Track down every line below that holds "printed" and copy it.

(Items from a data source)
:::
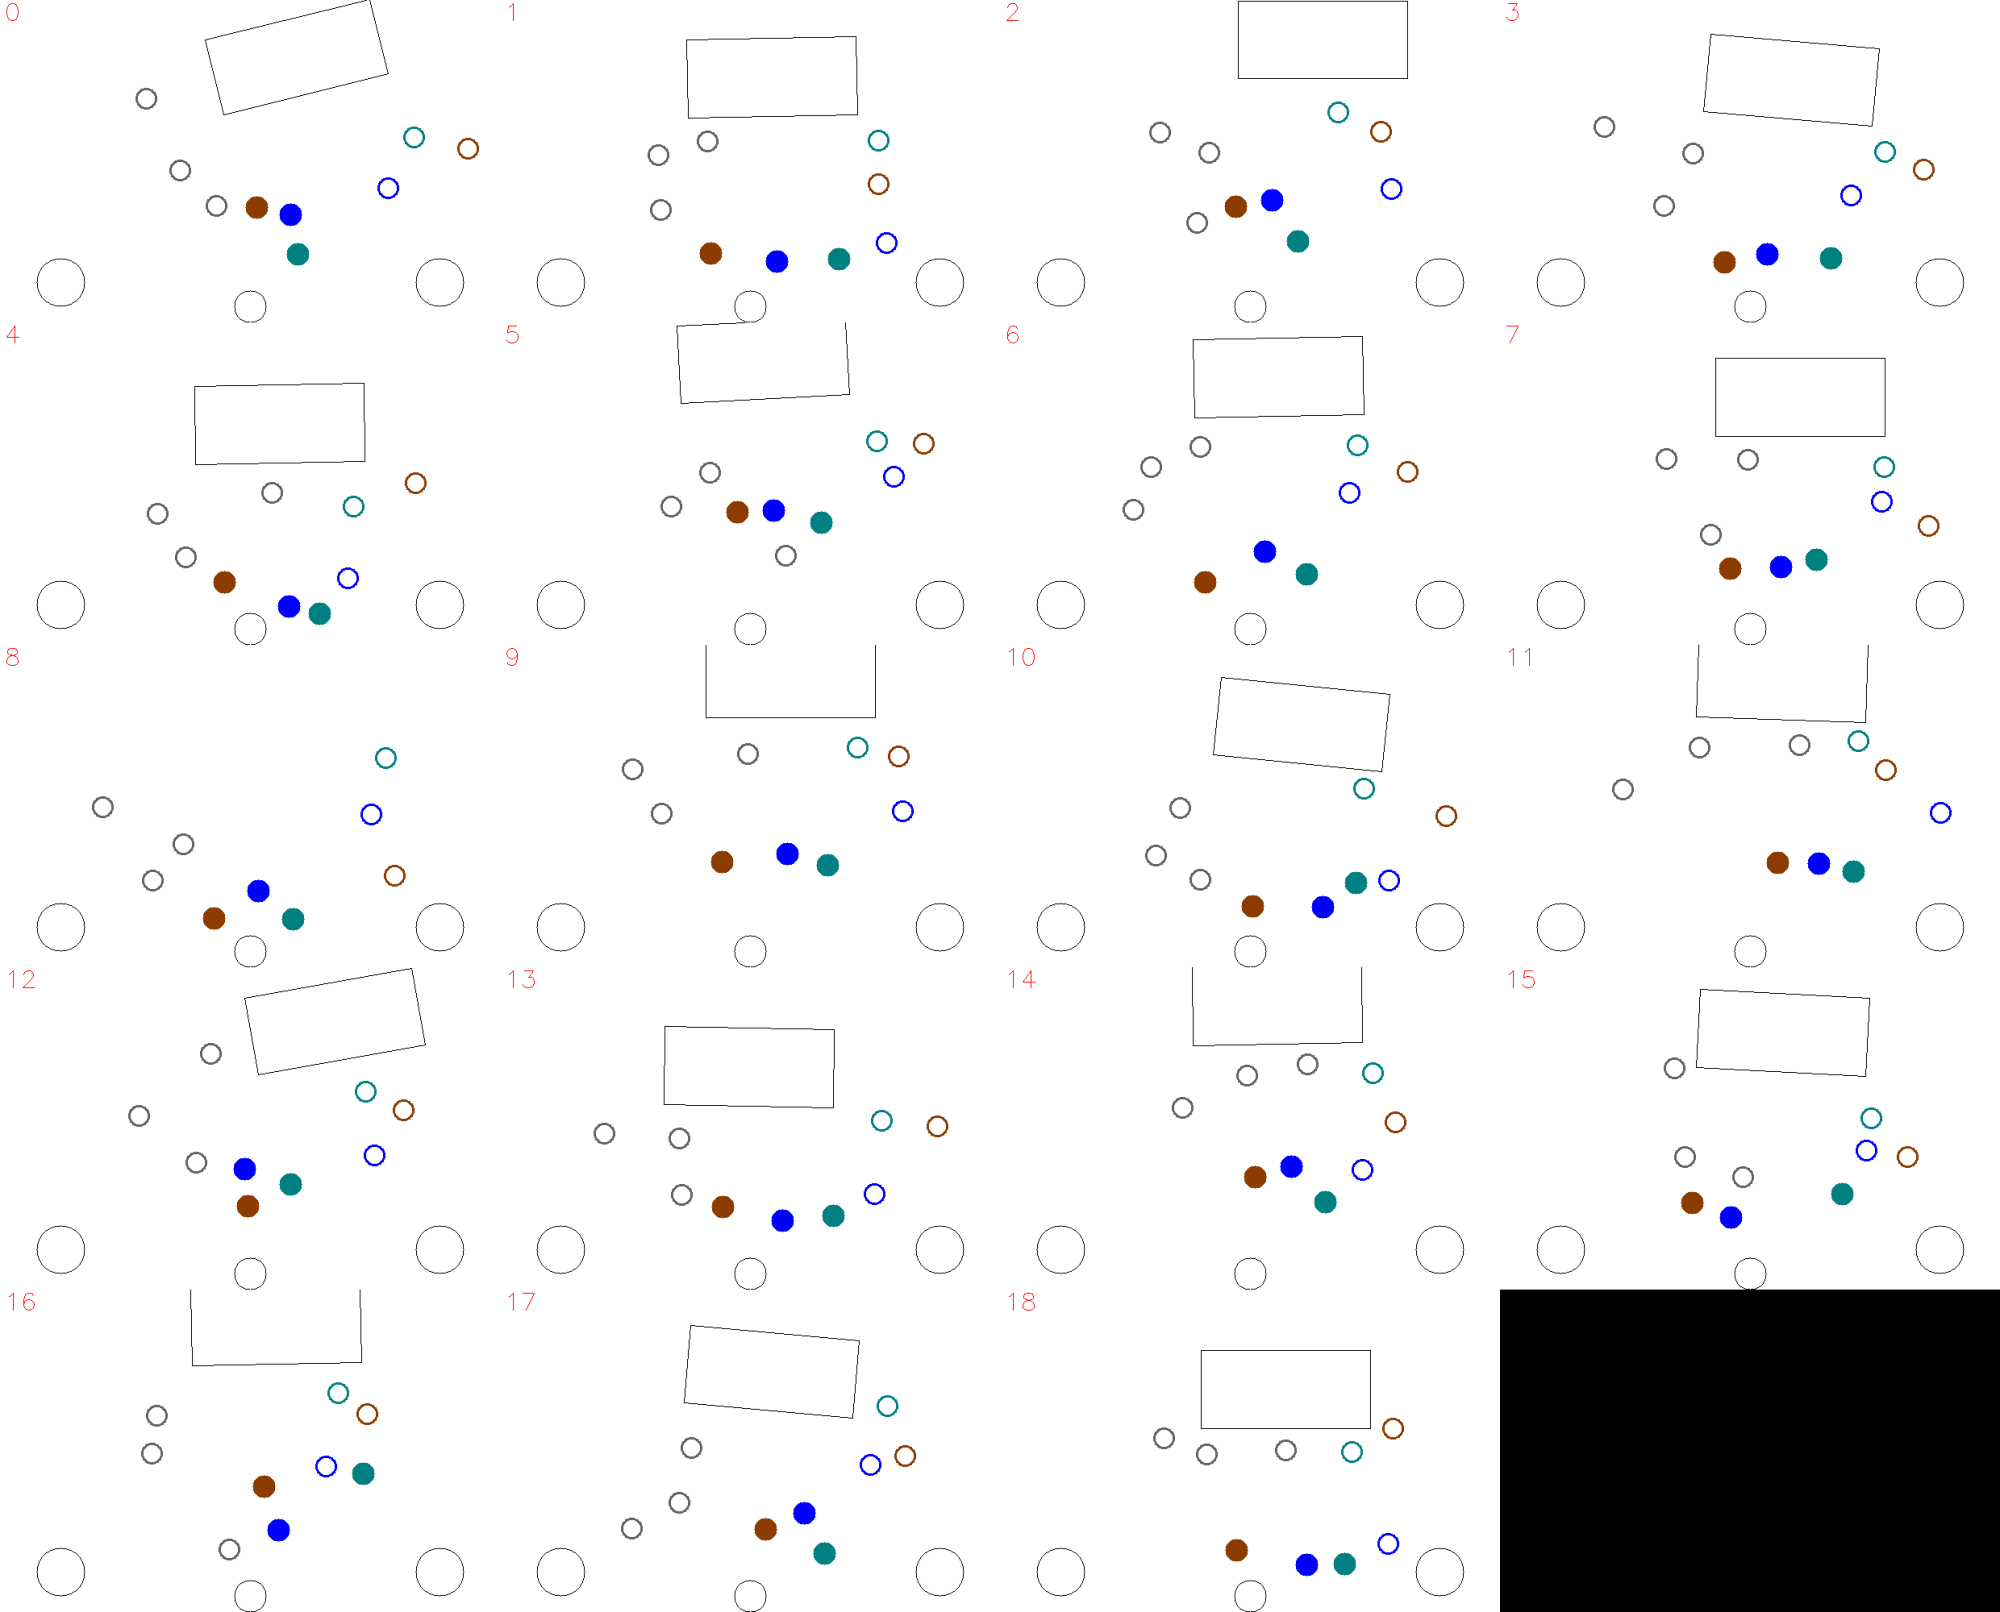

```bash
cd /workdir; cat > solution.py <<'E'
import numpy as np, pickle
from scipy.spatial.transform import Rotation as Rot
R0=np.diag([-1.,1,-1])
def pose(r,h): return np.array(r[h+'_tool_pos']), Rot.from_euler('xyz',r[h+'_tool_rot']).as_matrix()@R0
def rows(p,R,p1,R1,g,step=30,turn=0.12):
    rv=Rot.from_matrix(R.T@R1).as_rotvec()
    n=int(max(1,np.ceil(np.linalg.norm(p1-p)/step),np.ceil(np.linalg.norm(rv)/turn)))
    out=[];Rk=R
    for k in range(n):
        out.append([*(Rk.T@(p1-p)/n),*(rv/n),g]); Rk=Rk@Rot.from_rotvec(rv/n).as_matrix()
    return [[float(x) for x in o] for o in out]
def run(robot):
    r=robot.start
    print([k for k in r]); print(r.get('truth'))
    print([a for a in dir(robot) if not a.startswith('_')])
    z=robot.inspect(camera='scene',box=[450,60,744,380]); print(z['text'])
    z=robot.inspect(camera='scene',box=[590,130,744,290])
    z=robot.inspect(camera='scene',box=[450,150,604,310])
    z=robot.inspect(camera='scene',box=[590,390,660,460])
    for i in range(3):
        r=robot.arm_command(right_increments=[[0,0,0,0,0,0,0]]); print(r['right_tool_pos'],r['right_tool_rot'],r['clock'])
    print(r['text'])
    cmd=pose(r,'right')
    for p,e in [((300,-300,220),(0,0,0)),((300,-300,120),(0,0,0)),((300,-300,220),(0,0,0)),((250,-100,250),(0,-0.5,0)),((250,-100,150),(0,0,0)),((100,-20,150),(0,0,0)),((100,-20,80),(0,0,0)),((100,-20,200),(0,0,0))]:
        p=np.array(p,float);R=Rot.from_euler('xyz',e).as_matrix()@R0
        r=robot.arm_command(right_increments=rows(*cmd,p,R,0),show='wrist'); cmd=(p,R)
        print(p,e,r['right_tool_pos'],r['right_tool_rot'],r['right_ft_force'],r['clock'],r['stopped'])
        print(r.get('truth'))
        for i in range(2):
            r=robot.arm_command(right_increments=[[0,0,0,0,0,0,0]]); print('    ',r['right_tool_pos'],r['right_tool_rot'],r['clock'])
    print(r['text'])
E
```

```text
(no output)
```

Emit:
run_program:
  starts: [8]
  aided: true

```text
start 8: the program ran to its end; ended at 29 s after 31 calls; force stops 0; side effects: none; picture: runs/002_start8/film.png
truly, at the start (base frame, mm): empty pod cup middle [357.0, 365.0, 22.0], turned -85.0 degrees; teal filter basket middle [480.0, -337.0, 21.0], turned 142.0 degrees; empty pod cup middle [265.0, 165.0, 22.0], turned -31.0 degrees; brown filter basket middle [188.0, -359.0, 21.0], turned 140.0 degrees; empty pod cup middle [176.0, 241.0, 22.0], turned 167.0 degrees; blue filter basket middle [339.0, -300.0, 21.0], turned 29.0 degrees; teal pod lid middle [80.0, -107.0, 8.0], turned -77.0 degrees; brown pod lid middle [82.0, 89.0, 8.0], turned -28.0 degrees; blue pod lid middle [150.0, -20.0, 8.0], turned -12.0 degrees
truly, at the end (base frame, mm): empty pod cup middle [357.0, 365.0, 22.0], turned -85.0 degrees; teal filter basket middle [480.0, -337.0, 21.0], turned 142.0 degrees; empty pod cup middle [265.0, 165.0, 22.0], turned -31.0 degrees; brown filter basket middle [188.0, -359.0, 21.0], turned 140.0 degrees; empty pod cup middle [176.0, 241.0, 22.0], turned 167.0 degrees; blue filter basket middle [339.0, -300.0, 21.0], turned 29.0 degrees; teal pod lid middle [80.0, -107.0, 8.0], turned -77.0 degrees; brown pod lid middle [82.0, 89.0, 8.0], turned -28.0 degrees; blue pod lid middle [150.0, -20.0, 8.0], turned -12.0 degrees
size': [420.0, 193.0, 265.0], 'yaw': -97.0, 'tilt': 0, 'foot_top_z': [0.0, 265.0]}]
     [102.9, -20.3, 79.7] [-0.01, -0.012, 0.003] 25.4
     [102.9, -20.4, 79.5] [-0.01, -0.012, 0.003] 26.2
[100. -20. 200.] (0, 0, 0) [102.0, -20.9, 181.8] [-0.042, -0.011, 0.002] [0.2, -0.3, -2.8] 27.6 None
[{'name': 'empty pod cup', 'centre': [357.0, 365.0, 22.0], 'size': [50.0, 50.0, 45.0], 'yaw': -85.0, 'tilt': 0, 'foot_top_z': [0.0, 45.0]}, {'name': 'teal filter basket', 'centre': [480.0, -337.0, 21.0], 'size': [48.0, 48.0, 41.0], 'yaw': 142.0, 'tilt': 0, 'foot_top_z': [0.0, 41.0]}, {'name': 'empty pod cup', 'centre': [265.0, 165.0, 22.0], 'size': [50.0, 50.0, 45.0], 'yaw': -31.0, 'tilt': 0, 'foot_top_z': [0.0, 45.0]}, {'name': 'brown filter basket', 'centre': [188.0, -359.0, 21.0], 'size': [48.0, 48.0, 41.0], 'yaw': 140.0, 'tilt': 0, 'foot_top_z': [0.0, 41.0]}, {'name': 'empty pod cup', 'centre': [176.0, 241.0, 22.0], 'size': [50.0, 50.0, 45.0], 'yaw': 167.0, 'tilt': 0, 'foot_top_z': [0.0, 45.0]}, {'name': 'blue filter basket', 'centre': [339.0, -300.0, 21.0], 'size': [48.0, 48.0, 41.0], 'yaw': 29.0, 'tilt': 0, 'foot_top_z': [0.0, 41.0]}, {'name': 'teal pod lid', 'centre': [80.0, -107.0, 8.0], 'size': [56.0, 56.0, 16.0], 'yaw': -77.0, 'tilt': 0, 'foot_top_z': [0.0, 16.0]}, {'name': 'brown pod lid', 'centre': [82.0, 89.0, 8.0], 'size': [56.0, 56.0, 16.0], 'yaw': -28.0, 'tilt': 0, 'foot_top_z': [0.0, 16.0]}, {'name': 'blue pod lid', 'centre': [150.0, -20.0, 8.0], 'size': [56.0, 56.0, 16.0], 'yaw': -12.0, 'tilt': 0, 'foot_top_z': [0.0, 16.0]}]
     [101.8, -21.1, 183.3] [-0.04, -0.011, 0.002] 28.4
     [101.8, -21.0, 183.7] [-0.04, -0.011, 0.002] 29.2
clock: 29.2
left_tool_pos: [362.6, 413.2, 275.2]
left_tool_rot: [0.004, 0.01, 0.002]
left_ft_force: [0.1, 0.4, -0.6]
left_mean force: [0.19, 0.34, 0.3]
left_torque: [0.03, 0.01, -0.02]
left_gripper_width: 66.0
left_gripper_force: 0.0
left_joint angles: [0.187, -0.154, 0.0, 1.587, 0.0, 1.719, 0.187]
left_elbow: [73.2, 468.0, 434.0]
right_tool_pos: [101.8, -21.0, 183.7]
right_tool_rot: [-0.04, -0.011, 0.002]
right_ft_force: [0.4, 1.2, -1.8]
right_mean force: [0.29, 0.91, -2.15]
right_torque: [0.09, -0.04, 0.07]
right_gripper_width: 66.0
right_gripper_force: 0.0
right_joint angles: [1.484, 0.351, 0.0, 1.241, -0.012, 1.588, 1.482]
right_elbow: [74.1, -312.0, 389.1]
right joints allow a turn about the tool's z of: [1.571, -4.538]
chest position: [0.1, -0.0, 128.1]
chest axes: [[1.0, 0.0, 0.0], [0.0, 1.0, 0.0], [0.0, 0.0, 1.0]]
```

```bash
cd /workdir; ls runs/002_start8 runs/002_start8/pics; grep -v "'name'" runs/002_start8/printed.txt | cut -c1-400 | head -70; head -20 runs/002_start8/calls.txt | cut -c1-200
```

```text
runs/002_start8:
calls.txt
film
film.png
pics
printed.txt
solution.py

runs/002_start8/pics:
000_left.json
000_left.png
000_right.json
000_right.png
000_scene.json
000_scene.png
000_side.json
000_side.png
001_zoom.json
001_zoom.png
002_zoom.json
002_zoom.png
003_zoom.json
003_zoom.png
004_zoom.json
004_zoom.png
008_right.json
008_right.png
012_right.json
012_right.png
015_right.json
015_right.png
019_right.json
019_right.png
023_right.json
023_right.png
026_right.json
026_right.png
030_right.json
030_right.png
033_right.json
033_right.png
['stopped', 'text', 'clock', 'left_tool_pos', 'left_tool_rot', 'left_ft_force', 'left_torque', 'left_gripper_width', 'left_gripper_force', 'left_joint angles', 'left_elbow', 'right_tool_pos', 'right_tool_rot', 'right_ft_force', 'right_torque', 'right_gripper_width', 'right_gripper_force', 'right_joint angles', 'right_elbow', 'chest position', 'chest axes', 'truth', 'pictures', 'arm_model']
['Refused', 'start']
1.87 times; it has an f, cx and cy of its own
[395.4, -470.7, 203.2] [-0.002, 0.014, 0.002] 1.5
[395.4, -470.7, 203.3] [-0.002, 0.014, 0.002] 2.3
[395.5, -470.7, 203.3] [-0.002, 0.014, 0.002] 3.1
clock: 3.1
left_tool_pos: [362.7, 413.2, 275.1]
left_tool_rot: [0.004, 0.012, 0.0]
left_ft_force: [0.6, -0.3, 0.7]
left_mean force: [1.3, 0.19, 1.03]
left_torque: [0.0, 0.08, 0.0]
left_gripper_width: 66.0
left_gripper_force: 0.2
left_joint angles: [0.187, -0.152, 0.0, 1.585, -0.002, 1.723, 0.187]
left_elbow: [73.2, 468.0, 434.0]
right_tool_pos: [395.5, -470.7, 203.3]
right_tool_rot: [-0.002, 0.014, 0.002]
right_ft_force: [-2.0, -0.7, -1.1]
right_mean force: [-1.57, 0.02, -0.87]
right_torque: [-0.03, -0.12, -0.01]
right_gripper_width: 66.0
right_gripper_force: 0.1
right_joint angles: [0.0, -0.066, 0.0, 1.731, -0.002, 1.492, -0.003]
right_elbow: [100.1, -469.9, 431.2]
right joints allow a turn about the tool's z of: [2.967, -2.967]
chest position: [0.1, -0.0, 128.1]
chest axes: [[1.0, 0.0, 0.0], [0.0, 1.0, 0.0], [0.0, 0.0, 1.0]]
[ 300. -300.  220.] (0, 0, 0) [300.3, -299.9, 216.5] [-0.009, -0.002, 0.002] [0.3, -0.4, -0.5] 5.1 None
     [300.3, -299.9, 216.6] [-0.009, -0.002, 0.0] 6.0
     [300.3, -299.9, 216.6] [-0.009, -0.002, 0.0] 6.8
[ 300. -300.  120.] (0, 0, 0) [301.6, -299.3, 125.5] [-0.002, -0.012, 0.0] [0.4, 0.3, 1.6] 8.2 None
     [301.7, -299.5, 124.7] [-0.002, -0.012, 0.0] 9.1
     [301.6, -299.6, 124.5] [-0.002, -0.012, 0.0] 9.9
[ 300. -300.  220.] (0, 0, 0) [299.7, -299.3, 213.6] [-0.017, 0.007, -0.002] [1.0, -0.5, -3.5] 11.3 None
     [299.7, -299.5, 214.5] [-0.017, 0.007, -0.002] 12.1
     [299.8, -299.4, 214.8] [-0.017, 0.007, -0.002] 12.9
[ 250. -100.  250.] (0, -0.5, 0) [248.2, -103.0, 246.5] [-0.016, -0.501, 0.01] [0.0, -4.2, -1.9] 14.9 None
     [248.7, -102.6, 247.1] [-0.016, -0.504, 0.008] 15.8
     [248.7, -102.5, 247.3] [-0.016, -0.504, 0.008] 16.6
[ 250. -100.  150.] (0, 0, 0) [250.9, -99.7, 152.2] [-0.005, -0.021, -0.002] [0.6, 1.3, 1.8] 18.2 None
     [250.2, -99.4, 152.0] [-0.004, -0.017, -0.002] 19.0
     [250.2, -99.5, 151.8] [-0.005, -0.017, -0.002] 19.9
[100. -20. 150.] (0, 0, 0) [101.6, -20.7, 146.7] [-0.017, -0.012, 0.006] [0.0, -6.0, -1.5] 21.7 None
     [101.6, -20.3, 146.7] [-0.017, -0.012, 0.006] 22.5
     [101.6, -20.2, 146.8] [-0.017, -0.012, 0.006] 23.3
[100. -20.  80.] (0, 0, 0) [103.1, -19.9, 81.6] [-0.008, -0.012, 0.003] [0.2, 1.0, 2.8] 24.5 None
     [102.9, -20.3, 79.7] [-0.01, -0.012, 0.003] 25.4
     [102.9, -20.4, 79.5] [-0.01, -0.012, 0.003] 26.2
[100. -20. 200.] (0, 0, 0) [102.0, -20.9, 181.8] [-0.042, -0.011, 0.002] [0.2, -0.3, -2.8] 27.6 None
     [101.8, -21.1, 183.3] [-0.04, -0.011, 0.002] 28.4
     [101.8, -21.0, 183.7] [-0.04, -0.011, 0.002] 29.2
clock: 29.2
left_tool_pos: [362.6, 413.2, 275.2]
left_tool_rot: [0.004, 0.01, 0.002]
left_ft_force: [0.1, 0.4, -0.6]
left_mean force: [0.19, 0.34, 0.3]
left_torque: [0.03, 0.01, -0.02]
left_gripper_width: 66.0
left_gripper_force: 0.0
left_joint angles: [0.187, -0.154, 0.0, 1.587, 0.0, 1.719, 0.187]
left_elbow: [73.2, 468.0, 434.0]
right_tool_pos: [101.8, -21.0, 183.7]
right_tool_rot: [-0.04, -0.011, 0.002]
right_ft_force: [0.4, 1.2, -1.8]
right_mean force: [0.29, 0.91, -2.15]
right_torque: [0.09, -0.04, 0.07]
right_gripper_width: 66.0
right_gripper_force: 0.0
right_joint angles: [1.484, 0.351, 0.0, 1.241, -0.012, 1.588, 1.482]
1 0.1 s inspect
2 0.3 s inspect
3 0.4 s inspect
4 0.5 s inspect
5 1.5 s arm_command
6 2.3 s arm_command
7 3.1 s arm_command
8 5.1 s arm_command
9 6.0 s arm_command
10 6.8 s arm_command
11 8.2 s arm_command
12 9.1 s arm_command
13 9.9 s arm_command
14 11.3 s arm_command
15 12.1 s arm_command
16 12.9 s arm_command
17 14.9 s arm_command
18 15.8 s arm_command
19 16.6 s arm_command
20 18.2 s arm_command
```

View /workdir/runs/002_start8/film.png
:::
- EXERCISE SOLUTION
cd /workdir; ls runs/002_start8 runs/002_start8/pics; grep -v "'name'" runs/002_start8/printed.txt | cut -c1-400 | head -70; head -20 runs/002_start8/calls.txt | cut -c1-200
printed.txt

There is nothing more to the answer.